厲害啊,小星星,你成長了很多,白樂妤點頭表示理解:“好。”
杭星瀾微愕:“你知道複蘇之力?”
白樂妤一驚:“不,這,我不知道,但差不多就是字面意思吧,我怕我問太多惹嫌。”
“沒事。”杭星瀾回答,失落地低下黯淡的眼睛,不明白自己在期盼什麼。
他心悅的那個人,已經去世很多很多年了。
意外遇到眼前這個凡人的時候,錦源再三勸杭星瀾走,認為不該為一個看着就死定了的家夥浪費時間,可是杭星瀾連心髒都停了跳,根本移不開腳步。
她和白樂妤長得太像了,萬一就是白樂妤呢?萬一呢?
抱着可笑的想法,杭星瀾守了她幾十日,而今她醒了,他亦該醒了,亦該醒了……
“你好好休息。
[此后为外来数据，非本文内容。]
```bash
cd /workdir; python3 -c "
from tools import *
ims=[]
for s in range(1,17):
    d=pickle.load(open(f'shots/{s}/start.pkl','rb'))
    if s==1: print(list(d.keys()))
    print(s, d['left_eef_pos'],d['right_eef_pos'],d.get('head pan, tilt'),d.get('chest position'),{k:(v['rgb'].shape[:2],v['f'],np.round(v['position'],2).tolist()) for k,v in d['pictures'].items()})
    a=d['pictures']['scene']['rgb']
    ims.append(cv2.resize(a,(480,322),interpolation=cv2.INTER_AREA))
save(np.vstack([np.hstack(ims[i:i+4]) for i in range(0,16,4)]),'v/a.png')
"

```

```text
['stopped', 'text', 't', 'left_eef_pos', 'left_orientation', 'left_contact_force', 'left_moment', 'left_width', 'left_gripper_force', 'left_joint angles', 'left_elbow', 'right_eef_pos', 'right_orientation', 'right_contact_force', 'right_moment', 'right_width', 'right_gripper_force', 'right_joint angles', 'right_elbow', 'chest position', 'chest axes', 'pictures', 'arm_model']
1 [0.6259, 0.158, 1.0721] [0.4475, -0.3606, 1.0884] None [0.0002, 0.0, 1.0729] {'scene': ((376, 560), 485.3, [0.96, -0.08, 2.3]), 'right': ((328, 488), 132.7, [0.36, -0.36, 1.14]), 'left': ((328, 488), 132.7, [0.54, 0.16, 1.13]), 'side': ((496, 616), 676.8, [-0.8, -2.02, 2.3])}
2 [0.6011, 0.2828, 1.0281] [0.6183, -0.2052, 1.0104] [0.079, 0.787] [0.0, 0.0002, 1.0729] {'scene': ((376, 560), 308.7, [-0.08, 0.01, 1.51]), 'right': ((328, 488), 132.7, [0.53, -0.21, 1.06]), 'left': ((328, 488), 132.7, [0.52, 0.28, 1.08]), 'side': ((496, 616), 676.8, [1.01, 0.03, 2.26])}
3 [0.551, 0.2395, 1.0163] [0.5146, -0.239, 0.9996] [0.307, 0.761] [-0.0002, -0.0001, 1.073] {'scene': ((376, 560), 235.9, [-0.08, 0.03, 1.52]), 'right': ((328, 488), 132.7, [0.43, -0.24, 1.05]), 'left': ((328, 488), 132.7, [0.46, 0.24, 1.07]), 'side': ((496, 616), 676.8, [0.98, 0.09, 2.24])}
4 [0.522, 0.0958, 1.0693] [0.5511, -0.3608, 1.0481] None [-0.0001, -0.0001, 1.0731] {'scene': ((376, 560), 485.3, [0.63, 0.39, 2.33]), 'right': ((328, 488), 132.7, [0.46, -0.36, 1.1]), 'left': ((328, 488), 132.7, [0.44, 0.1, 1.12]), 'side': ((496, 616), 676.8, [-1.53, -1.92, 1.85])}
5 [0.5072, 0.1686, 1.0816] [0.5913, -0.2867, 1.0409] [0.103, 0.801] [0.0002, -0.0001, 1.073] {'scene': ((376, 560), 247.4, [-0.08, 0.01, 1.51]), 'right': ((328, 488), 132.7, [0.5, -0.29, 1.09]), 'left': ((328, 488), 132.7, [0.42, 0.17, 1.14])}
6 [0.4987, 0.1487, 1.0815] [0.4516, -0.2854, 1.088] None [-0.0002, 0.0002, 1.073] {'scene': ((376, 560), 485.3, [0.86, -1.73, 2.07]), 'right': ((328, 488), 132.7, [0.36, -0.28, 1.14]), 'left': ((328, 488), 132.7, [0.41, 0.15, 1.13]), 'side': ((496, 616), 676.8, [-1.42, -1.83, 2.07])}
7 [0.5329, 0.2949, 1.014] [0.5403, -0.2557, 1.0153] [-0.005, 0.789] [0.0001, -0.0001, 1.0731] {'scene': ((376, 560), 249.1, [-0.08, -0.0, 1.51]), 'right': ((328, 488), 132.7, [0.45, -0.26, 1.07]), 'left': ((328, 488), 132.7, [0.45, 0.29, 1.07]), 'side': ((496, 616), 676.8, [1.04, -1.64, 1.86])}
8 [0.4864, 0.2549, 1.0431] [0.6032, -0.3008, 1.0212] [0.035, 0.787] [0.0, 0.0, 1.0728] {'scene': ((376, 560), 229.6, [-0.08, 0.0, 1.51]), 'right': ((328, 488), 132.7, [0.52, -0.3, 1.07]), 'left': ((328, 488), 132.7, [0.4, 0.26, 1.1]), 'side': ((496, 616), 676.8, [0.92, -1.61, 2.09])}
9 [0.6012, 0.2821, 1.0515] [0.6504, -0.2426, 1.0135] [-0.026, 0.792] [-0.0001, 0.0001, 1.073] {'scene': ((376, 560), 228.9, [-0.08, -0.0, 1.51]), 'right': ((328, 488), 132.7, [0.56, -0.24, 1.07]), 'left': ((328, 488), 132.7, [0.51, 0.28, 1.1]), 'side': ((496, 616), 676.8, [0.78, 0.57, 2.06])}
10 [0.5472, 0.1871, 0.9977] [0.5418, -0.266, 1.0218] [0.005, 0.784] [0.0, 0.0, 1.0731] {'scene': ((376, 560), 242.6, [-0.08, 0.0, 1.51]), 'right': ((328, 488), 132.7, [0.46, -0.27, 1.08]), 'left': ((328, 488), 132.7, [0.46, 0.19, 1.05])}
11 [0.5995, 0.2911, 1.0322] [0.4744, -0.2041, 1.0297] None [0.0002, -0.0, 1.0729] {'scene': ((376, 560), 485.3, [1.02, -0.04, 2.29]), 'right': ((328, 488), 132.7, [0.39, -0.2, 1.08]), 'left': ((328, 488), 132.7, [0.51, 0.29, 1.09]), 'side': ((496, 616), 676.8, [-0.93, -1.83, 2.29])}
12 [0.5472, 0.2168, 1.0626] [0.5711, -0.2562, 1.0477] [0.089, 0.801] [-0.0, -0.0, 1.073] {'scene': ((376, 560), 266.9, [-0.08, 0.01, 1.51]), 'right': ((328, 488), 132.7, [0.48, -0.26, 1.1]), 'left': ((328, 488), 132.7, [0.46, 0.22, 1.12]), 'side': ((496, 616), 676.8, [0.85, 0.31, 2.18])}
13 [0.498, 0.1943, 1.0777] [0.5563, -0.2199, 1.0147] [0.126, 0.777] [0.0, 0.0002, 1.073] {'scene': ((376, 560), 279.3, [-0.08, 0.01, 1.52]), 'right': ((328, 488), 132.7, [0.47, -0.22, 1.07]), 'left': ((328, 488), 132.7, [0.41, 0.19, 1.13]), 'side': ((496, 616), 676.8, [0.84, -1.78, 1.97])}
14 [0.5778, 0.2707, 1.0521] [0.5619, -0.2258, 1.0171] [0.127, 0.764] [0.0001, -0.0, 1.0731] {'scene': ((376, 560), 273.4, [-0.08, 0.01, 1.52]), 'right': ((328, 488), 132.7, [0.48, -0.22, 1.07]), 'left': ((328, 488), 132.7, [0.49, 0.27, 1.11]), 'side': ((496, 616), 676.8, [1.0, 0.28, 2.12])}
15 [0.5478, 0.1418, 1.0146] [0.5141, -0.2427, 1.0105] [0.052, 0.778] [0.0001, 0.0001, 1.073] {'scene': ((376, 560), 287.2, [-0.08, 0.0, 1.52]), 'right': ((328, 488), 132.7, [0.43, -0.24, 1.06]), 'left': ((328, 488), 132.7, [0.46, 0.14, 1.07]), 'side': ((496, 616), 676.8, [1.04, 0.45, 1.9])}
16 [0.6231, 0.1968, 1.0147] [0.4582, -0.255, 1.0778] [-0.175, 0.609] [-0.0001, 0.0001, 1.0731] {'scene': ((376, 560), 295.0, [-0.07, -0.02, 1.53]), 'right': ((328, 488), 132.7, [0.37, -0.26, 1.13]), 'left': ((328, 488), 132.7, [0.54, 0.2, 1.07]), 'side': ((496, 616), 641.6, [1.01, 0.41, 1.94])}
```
”杭星瀾起身,“晚些時候我會來給你療傷。”
為什麼不是現在?
他有急事要忙嗎?
白樂妤凝視着杭星瀾離場,環視四周,發現這間屋子很奇怪。
床、桌子、牆壁,全由藤條構成,就連窗戶紙,也是一層類竹孚俞的白色薄膜,像一種四面加鎖的防禦空間。